Berlusconi began a meeting in Rome with his top ministers to discuss the nomination at about 4 p.m., news agency Ansa reporter.

Naming Bini Smaghi would ease tensions with France. French President Nicolas Sarkozy originally agreed to support Draghi’s candidacy for the ECB in return for Berlusconi getting Bini Smaghi to resign from the ECB’s Executive Board to make way for a French member. Bini Smaghi has refused to step down before his term ends in 2013.

The squabbling over the nomination reflects the political gridlock that has tripped up Berlusconi at a time when the 75- year-old premier is struggling to convince investors that he can tame the euro area’s second-biggest debt. Italy’s 10-year bonds fell for a third day, with the yield reaching 5.934 percent, this highest since before the ECB began backstopping the nation’s debt on Aug. 8.

‘Internal Crisis’

The failure to pick a governor is the latest sign of “the government’s internal crisis,” said Robert Leonardi, senior lecturer in European politics at Luiss University in Rome. “It also shows the lack of leadership of Berlusconi.”

Berlusconi was also considering Bank of Italy Director General Fabrizio Saccomanni and Vittorio Grilli, the director general of the Italian Treasury.

Berlusconi was initially prepared to nominate Saccomanni, though the process bogged down as Finance Minister Giulio Tremonti pushed for Grilli to limit Draghi’s influence over the Bank of Italy, Italian newspaper Il Sole 24-Ore reported on Sept. 28. Tremonti was backed by Umberto Bossi, leader of Berlusconi’s key coalition ally, the Northern League, who said the same day that he also wanted Grilli because he’s from Milan, his party’s power base.

Berlusconi’s Shortlist

Tremonti released a statement yesterday denying a report in newspaper Corriere della Sera that he had been calling the directors of the central bank to pressure them to back Grilli.

Berlusconi said on Oct. 18 that Bini Smaghi was on his “short list,” the only candidate he mentioned by name.
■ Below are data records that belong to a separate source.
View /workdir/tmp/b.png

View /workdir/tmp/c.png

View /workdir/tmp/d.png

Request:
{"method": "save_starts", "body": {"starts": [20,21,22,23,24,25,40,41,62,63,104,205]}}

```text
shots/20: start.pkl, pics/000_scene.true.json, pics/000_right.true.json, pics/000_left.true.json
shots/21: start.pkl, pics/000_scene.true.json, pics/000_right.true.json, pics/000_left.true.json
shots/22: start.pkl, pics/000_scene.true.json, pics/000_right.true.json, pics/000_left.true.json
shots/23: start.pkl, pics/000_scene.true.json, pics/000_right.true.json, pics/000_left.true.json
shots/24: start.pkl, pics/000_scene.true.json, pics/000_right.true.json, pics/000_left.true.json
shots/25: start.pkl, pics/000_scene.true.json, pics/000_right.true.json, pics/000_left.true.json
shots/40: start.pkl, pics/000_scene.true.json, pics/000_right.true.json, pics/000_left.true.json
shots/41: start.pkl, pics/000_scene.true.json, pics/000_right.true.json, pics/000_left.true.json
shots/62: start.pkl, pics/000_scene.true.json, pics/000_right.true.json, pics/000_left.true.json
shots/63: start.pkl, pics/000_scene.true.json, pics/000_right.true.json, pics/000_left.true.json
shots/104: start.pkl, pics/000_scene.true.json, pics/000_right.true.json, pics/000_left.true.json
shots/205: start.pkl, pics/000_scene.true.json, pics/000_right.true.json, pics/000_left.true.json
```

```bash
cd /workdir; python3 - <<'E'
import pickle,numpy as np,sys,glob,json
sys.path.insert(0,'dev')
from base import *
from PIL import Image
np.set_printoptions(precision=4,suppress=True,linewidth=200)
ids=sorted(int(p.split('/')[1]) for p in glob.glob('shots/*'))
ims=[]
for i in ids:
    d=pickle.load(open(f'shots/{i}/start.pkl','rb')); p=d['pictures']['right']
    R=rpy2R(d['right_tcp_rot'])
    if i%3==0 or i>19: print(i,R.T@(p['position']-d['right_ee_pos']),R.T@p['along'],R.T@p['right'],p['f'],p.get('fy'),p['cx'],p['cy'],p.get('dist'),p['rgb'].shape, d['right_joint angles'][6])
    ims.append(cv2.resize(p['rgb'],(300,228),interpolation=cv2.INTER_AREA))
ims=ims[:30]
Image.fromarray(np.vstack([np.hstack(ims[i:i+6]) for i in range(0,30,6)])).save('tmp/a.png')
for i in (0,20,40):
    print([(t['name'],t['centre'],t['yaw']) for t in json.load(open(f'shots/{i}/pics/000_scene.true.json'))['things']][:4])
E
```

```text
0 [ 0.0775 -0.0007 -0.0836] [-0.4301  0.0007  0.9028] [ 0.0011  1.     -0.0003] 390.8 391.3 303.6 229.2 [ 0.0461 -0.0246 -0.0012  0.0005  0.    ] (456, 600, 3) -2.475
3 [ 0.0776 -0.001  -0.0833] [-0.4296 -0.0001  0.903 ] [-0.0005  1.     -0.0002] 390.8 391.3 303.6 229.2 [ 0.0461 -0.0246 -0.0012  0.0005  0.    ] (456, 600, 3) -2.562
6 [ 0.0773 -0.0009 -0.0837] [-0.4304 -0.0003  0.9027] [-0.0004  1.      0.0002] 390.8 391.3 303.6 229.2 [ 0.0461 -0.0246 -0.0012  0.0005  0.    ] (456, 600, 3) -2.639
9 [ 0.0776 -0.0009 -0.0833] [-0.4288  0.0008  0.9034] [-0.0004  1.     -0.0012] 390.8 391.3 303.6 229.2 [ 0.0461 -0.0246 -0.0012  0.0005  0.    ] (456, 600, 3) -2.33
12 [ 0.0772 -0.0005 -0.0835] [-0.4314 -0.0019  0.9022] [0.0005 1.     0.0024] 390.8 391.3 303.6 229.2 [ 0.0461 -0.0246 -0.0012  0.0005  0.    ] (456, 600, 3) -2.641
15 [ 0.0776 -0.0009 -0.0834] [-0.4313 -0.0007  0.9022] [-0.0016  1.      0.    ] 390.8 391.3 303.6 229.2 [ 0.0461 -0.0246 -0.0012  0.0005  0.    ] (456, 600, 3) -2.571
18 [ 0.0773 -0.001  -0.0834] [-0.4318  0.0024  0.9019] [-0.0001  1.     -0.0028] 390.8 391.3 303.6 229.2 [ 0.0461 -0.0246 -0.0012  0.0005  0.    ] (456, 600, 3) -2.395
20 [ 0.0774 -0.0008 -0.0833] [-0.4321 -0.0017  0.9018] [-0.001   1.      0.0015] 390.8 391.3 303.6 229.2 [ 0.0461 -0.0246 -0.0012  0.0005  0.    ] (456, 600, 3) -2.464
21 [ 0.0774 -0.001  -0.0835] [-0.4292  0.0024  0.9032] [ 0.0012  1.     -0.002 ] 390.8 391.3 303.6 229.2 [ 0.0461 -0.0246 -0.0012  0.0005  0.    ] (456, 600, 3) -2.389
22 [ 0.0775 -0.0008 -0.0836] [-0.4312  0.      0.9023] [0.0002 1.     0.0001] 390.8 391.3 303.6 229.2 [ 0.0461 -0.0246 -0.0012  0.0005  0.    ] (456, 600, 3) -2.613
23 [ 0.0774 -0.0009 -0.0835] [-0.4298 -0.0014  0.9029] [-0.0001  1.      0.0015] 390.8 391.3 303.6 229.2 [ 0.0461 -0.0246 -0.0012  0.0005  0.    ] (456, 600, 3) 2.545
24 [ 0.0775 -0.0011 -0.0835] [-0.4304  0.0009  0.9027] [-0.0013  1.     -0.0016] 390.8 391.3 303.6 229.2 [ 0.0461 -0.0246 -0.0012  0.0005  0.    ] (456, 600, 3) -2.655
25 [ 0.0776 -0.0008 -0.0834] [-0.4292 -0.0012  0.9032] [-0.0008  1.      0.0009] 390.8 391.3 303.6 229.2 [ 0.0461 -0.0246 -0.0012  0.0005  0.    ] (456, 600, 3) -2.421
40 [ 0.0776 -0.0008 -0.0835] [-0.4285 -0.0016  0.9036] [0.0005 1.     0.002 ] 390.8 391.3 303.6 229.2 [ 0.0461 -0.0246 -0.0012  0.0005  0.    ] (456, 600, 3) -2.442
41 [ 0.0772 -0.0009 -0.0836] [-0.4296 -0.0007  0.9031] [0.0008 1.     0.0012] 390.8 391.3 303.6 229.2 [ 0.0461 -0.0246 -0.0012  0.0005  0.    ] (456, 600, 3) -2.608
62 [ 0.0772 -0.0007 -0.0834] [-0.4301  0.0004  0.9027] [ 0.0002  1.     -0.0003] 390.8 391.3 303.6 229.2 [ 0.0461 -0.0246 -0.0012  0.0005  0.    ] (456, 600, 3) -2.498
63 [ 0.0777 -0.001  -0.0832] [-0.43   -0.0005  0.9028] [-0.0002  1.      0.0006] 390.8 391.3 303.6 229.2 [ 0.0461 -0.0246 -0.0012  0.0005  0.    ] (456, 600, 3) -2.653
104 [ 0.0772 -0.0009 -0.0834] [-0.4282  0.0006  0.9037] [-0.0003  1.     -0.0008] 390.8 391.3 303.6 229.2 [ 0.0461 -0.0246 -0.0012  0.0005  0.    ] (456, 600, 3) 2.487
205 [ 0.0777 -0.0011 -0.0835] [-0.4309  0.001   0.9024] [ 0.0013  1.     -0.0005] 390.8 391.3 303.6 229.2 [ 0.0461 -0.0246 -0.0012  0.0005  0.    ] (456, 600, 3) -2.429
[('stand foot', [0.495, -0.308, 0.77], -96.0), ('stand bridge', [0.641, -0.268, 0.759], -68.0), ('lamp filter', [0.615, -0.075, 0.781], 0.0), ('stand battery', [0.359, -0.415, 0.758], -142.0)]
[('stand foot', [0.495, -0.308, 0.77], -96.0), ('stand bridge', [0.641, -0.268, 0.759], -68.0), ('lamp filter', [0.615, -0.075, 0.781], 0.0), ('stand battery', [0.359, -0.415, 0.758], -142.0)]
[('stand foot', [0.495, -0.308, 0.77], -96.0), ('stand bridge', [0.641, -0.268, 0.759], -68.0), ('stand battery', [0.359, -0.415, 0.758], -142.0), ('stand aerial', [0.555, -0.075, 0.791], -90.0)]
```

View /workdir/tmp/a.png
While Italian newspapers had reported that Draghi favored Saccomanni, the incoming ECB president, who currently serves on the ECB’s Governing Council, has worked closely with Bini Smaghi in setting monetary policy for the euro region.

“If you look at it from a European perspective, it looks like a no brainer,” said Riccardo Barbieri, chief European economist at Mizuho International Plc in London. Italy needs “to find a good job for Bini Smaghi, that’s the story, and Bini Smaghi is a very competent guy,” he said.

Bini Smaghi, a Florence native with a doctorate from the University of Chicago, began his career as an economist at the Bank of Italy’s research department. He also served a stint at the Finance Ministry under Carlo Azeglio Ciampi, who later went on to become premier.

Once Berlusconi makes the nomination, the central bank’s Board of Directors will issue an opinion on the candidate to Italian President Giorgio Napolitano, who has to give final approval the appointment.

--Editors: Andrew Davis, Jeffrey Donovan

To contact the reporter on this story: Lorenzo Totaro in Rome at ltotaro@bloomberg.net.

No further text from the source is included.